Pelo GNRation vai passar a influência pós-rock dos First Breath After Coma, sonoridade que lhes valeu a nomeação para Álbum do Ano da IMPALA ao lado de nomes como Radiohead. Aos leirienses, junta-se o colectivo electrónico Holy Nothing numa viagem pela experimentação com sintetizadores, caixas de groove, ritmos tropicais e ambientes hipnóticos.
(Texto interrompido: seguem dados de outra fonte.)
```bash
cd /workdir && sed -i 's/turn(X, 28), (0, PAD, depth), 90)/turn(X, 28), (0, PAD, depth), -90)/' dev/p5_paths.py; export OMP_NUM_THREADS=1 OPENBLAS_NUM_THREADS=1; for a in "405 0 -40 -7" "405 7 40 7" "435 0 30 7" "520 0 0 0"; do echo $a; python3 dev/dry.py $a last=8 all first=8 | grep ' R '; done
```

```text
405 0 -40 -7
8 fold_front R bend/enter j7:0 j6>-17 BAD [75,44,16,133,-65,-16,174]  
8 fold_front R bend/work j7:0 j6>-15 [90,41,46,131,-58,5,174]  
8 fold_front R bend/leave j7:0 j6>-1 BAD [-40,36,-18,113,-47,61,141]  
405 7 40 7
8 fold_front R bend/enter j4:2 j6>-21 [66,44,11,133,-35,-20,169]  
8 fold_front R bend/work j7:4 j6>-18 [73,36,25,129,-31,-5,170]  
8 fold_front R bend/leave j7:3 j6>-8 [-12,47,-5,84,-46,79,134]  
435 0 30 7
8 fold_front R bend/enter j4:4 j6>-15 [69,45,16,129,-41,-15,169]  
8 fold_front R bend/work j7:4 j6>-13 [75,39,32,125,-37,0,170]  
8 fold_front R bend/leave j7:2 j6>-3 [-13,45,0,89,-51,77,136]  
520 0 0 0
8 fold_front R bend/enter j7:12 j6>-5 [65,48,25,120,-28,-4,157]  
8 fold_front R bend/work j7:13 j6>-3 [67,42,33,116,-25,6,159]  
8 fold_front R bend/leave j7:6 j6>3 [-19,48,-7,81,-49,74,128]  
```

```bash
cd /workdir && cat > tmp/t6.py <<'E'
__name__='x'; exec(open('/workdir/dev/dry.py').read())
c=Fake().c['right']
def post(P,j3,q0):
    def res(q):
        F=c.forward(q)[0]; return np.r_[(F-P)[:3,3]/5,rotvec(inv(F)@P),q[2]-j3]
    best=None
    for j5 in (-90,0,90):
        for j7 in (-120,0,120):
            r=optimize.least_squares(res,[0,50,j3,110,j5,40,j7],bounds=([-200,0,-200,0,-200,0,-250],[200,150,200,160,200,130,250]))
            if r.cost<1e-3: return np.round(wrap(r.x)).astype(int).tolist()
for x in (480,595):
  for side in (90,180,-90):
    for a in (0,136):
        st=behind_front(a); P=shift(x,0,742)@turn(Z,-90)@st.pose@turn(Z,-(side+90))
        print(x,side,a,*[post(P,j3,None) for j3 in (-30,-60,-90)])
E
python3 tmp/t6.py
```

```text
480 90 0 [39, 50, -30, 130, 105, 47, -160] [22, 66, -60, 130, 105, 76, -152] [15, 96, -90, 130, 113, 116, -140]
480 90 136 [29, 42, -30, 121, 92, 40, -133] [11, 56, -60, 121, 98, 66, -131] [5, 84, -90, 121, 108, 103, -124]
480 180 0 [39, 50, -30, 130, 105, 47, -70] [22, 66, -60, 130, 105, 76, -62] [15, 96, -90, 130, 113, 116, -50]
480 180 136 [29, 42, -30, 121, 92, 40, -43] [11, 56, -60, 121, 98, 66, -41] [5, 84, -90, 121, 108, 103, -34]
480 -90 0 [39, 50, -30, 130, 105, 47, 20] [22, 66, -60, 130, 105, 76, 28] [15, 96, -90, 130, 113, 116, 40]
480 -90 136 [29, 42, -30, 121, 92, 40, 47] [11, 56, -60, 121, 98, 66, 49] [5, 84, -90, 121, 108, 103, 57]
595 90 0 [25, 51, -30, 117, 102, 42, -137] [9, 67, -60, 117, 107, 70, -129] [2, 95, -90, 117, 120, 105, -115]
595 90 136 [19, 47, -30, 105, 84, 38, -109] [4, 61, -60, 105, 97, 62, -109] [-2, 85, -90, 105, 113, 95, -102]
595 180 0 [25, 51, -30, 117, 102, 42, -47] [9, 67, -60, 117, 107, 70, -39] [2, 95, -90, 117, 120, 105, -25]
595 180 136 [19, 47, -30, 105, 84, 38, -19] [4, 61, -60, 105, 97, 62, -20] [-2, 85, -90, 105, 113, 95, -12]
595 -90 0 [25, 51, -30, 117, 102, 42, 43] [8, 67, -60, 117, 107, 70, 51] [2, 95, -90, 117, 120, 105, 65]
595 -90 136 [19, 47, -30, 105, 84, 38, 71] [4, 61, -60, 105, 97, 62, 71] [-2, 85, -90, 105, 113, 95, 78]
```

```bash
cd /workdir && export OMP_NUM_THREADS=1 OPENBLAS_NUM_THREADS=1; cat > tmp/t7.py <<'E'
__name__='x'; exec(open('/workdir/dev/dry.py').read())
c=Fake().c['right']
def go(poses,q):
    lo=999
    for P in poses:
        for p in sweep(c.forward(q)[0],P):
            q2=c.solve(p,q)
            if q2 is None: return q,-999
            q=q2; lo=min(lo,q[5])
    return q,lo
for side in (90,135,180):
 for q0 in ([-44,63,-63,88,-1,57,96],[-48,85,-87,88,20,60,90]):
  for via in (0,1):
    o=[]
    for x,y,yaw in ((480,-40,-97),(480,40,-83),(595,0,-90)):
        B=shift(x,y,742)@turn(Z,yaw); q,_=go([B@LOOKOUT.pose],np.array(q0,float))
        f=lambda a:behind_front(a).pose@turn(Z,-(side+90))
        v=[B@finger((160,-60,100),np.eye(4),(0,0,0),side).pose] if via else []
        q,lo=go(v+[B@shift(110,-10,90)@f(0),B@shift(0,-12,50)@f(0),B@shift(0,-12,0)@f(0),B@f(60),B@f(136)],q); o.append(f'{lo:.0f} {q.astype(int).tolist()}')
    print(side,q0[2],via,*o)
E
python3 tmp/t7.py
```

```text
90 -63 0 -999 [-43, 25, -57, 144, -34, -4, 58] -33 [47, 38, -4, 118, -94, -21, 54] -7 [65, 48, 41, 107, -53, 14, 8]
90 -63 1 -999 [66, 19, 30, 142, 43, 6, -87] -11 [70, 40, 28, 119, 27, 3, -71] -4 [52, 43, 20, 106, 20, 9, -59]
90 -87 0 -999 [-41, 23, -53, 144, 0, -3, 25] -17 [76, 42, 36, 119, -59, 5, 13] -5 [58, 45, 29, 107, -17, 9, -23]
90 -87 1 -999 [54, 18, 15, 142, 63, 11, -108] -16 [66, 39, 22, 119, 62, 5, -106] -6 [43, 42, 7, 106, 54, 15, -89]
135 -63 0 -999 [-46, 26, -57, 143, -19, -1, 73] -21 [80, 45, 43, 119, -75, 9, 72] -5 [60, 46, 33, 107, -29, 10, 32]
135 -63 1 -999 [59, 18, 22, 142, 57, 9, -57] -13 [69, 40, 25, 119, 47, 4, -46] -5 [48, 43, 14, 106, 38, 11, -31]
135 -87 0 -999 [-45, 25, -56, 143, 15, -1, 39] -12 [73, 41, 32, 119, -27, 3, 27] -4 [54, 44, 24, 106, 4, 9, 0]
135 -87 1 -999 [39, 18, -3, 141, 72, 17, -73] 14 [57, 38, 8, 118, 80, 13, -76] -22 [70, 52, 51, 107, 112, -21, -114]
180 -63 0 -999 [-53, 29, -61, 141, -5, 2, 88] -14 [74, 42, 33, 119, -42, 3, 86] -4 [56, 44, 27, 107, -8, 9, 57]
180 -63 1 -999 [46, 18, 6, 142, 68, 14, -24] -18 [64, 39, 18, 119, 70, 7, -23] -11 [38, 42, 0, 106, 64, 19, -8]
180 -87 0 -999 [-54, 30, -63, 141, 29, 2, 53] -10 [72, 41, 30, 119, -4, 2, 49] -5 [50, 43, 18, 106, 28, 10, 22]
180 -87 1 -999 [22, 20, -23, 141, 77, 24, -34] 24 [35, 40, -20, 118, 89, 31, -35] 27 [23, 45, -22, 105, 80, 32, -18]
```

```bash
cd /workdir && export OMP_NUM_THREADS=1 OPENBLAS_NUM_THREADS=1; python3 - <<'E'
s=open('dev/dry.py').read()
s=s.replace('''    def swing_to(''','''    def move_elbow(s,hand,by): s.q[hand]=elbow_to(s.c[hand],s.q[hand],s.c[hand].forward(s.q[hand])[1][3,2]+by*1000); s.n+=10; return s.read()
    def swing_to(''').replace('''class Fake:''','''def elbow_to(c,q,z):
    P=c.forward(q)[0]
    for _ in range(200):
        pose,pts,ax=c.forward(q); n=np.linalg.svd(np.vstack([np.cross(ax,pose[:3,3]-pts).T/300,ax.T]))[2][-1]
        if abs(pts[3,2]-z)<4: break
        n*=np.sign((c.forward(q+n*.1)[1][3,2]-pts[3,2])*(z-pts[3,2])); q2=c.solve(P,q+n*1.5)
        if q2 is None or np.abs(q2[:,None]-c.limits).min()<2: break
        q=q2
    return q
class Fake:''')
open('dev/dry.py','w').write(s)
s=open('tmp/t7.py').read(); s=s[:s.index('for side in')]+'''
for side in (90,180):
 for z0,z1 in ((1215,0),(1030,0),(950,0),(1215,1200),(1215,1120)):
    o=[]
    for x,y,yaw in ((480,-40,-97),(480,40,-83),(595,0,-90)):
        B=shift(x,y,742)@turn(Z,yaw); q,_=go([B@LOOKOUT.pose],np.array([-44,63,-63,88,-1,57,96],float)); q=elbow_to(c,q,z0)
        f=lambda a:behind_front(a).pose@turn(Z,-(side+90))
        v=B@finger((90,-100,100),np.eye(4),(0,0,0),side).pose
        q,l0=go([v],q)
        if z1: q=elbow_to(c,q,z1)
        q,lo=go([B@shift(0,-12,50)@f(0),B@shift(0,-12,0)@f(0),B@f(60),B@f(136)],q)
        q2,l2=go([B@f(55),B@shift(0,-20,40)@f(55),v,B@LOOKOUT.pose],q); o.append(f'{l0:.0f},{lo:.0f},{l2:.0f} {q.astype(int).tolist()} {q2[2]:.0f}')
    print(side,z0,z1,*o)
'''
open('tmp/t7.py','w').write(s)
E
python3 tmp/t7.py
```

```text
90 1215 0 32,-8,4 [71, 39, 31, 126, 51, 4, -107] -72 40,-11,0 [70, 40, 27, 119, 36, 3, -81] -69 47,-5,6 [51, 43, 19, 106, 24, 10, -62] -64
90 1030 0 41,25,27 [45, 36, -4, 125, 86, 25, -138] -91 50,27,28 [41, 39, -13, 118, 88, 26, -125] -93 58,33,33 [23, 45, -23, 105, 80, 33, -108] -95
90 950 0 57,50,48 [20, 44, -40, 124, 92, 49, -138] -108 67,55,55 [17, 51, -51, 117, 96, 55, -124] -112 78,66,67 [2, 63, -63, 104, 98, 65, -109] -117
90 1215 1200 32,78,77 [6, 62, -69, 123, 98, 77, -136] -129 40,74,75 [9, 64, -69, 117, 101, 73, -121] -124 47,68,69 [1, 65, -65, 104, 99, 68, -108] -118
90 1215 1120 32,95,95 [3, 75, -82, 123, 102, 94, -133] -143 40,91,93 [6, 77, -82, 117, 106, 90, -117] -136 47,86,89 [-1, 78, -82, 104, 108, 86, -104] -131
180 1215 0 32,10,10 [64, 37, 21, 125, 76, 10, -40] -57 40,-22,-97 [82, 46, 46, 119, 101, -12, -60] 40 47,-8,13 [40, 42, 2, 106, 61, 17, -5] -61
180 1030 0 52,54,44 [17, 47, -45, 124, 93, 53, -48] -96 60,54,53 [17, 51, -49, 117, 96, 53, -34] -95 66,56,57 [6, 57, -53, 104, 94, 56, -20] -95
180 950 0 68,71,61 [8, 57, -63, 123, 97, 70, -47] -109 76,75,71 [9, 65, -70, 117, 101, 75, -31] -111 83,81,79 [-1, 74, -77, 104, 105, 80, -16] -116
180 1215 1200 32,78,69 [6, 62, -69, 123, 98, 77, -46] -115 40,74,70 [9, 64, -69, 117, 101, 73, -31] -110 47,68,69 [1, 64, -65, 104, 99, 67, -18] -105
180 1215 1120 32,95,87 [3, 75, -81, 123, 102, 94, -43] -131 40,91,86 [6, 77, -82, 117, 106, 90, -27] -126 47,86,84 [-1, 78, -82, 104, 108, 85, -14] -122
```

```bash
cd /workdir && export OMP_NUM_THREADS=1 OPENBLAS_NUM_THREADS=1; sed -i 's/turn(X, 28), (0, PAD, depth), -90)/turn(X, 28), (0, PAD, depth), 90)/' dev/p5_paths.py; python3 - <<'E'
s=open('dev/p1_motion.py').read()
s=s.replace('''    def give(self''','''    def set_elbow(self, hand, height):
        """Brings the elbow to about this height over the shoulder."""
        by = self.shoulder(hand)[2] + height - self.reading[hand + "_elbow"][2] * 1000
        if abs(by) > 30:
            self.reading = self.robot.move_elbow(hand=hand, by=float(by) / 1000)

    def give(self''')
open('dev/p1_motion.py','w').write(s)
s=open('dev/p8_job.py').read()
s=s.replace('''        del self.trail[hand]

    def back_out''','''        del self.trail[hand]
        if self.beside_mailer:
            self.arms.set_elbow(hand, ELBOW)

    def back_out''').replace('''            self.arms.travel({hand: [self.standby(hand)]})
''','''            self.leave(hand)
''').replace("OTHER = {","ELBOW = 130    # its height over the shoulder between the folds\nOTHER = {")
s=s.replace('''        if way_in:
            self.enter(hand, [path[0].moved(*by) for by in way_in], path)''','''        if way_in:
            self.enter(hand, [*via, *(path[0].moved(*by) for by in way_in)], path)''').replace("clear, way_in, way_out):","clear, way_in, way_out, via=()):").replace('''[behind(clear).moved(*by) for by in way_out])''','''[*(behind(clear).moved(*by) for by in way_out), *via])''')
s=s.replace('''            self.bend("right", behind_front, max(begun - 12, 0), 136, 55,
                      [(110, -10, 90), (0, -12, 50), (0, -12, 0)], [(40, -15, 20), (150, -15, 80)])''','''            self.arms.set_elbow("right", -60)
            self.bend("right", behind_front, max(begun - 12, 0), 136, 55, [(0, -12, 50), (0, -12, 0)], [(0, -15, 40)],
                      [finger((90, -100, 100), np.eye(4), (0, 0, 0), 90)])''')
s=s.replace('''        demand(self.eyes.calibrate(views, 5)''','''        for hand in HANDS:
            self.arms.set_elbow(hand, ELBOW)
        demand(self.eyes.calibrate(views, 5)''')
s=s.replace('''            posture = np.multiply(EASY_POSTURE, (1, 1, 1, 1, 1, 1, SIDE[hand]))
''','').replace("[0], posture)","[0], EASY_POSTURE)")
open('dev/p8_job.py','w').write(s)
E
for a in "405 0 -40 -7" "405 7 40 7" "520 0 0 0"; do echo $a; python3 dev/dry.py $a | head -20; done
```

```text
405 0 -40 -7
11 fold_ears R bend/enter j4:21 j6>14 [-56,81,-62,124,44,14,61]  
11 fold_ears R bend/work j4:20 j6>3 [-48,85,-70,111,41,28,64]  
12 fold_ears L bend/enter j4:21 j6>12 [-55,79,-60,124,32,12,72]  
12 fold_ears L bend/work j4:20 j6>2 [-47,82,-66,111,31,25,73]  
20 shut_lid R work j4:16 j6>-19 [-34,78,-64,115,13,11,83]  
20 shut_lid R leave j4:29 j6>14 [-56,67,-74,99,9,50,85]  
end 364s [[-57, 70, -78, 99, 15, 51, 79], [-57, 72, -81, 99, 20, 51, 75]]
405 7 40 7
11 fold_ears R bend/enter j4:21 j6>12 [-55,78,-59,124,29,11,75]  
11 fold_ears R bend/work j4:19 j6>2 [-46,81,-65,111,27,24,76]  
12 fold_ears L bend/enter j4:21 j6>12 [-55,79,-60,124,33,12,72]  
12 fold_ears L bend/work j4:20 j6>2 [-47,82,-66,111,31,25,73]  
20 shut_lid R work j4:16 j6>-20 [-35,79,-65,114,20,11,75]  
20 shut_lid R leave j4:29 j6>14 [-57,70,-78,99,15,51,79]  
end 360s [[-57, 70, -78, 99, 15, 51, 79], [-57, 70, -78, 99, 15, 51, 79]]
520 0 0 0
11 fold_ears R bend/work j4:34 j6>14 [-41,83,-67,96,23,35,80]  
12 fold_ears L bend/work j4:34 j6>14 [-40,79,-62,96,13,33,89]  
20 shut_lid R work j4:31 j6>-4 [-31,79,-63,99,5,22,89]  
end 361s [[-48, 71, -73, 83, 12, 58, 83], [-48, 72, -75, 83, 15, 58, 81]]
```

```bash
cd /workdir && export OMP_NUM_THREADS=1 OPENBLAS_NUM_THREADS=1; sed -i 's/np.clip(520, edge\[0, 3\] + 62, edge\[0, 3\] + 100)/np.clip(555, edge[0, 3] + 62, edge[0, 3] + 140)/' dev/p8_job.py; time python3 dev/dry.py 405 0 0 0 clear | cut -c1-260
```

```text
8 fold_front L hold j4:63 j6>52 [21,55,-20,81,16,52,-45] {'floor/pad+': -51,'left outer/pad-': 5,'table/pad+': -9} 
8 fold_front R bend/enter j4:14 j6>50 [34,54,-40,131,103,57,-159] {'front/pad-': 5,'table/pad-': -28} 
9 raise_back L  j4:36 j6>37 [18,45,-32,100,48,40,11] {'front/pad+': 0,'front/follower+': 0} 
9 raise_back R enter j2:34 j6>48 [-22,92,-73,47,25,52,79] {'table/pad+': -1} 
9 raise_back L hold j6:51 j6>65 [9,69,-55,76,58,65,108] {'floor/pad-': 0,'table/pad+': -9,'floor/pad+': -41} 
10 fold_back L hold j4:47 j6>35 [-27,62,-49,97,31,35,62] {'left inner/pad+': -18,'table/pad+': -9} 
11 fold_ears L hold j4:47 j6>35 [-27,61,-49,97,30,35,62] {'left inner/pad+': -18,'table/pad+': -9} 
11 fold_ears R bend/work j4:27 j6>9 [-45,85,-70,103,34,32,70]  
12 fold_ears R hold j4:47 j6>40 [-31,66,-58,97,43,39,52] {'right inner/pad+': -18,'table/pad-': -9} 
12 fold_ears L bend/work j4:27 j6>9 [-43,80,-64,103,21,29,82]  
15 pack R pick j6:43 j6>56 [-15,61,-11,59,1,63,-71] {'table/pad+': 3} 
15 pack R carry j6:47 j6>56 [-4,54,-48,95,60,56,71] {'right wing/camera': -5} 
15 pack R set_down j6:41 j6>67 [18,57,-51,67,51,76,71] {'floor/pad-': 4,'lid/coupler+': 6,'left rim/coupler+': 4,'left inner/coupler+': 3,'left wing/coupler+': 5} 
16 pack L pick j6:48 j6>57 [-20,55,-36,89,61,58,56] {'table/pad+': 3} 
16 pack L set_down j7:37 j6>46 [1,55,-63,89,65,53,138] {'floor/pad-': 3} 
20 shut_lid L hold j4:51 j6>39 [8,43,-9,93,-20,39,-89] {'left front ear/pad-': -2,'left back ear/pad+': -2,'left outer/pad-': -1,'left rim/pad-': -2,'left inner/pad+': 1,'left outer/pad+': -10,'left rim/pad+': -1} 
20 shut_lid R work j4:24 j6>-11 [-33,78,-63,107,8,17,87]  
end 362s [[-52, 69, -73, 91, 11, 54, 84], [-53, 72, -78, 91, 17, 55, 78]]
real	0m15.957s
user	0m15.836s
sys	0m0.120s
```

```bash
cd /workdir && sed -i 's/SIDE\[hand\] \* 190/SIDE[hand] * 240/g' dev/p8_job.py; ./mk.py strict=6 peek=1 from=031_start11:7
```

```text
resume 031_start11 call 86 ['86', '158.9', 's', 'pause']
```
No sábado, o espaço mítico da cidade de Braga será palco de Luís Severo que, depois de Cara d’Anjo (2015) editou um segundo álbum no qual prova o seu talento para a composição e continua a distribuir músicas inspiradas no amor e na paisagem, e Moullinex, o projecto a solo de Luís Clara Gomes também com novo registo: “Hypersex”, uma carta de amor colectiva de quem acredita que é possível dançar um caminho para um mundo melhor.


Além dos concertos em sala, o Festival Para Gente Sentada volta a levar a música até ao centro da cidade com concertos de Máquina del Amor, o quarteto que junta bateria, teclados e guitarras estridentes numa união de visões que tem como objectivo levar o público a uma experiência inclusiva e futurística, e os bracarenses Ermo que, a tocar em casa, mostram como pode ser difícil definir um género, numa combinação de voz, samples, guitarra e poesia que resulta numa surpreendente e peculiar criatividade.